На верхней полке зашевелился Лешка. Свесил голову, спросил сиплым со сна голосом:

— Мы где?

— Оренбург скоро. Мы с тобой одинаково мыслим.

— В смысле?

— Я то же самое спросил первым делом.

— А-а! Вполне логичное желание сориентироваться в пространстве и времени, — Лешка глянул на часы. Ни хрена себе шарашит! Такими темпами завтра к полудню в Москве будем.

— Похоже.

Лешка спрыгнул с полки, потянулся всем телом, разминая мышцы:

— Чего такой смурной?

— Лиза снилась. И Дашка, — чего тут скрывать. Товарищ и сам, небось, догадался.

Лешка еще раз потянулся, взял со стола котелок и вышел из купе. Уже в дверях повернулся к Егору и сказал:

— Не грузись! Сейчас хлебнем чайку, доедем до Москвы и будем искать твоих. Найдем. В крайнем случае, поставим турок раком. Если их девчонки еще не поставили. Они у тебя такие.

Москва. Стадион «Динамо».

В. А. Акимов, лейтенант ВВС

— Ну-ка, солнце, ярче брызни, Золотыми лучами обжигай! Эй, товарищ, больше жизни! Подпевай, не задерживай, шагай.

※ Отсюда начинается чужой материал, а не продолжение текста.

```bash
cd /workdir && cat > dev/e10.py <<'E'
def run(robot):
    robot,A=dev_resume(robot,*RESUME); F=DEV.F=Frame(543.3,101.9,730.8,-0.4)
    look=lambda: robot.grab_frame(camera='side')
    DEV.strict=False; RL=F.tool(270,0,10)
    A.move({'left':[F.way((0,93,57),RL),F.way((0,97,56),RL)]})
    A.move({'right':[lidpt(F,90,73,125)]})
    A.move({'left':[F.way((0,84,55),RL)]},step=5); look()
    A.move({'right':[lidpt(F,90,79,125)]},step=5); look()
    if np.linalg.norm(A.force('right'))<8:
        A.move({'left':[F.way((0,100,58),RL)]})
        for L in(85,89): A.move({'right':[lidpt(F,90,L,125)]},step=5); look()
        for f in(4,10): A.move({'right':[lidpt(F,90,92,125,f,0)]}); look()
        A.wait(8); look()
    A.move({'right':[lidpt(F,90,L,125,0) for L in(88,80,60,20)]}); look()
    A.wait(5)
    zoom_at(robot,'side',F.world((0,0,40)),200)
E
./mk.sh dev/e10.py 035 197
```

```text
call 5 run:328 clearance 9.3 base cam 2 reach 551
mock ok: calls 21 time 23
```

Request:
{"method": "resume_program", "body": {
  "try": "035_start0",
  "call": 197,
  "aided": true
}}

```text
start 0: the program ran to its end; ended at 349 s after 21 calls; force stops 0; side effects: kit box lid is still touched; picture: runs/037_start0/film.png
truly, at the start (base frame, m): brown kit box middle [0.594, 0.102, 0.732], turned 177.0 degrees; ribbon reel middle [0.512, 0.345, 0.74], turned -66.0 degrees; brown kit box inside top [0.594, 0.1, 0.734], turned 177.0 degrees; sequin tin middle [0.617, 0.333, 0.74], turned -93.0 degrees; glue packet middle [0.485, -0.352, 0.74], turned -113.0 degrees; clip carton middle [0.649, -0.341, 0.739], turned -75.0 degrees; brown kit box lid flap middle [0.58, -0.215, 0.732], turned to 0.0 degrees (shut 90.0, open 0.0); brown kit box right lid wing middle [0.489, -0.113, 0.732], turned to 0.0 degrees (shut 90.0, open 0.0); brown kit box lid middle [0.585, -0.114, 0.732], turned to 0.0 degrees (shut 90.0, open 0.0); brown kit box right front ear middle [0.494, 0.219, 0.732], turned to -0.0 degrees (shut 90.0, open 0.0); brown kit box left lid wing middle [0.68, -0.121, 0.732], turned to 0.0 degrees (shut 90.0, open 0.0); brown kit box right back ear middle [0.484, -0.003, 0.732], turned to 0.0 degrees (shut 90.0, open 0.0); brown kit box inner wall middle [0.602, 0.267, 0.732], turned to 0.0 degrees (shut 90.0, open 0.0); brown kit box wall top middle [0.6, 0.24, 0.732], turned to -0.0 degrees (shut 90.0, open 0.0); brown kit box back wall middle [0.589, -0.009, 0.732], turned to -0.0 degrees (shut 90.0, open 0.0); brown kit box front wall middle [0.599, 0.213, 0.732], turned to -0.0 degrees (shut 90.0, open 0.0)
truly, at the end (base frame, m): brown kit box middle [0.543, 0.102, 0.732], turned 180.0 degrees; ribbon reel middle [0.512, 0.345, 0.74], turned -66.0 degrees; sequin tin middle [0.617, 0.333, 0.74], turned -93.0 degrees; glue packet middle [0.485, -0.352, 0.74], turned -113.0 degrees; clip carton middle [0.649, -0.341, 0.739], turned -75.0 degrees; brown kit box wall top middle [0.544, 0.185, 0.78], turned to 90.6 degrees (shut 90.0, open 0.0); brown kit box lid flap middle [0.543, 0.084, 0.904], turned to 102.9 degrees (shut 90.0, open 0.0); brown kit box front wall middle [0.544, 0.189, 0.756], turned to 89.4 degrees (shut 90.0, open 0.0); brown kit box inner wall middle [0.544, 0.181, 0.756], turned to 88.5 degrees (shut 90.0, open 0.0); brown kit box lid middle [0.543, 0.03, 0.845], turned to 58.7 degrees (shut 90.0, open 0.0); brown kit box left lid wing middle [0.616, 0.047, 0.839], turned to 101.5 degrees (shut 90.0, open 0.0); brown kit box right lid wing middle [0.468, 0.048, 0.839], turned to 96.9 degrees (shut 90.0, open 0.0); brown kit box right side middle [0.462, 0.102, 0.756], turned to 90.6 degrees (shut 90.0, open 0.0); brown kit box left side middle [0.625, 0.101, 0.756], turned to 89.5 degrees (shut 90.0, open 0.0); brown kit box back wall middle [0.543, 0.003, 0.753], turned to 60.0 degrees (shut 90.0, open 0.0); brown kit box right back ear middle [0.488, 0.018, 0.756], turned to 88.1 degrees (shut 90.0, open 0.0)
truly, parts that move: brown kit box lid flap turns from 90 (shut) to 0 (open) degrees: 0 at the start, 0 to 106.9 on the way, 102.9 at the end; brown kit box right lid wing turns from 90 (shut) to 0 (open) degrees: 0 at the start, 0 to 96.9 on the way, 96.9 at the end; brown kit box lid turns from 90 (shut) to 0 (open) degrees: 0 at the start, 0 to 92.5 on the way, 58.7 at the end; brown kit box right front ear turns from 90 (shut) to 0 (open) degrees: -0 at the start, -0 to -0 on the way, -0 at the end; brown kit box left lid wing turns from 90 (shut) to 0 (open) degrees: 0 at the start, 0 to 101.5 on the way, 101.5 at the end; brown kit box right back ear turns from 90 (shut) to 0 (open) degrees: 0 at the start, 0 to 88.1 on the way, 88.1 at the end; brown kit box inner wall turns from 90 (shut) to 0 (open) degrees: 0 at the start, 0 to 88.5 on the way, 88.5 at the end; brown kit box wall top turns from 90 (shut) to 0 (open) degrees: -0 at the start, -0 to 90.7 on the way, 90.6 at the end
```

Бодрая музыка спортивного марша горячила кровь, заставляя сердце биться сильнее, словно перед вылетом. Веселая толпа болельщиков, устремленная к стадиону, обтекала неторопливо двигавшегося лейтенанта в синей парадной форме ВВС. Многие оглядывались, с уважением рассматривая блестевший на груди летчика новенький орден Красного Знамени. Но никто особо не задерживался, времени до начала матча осталось немного и все торопились занять места на трибунах. Игра должна была быть интересной, фаворит чемпионата страны по футболу, московское «Динамо» встречалось со своим киевским одноклубником.

— Эй, вратарь, готовься к бою! Часовым ты поставлен у ворот. Ты представь, что за тобою Полоса пограничная идет…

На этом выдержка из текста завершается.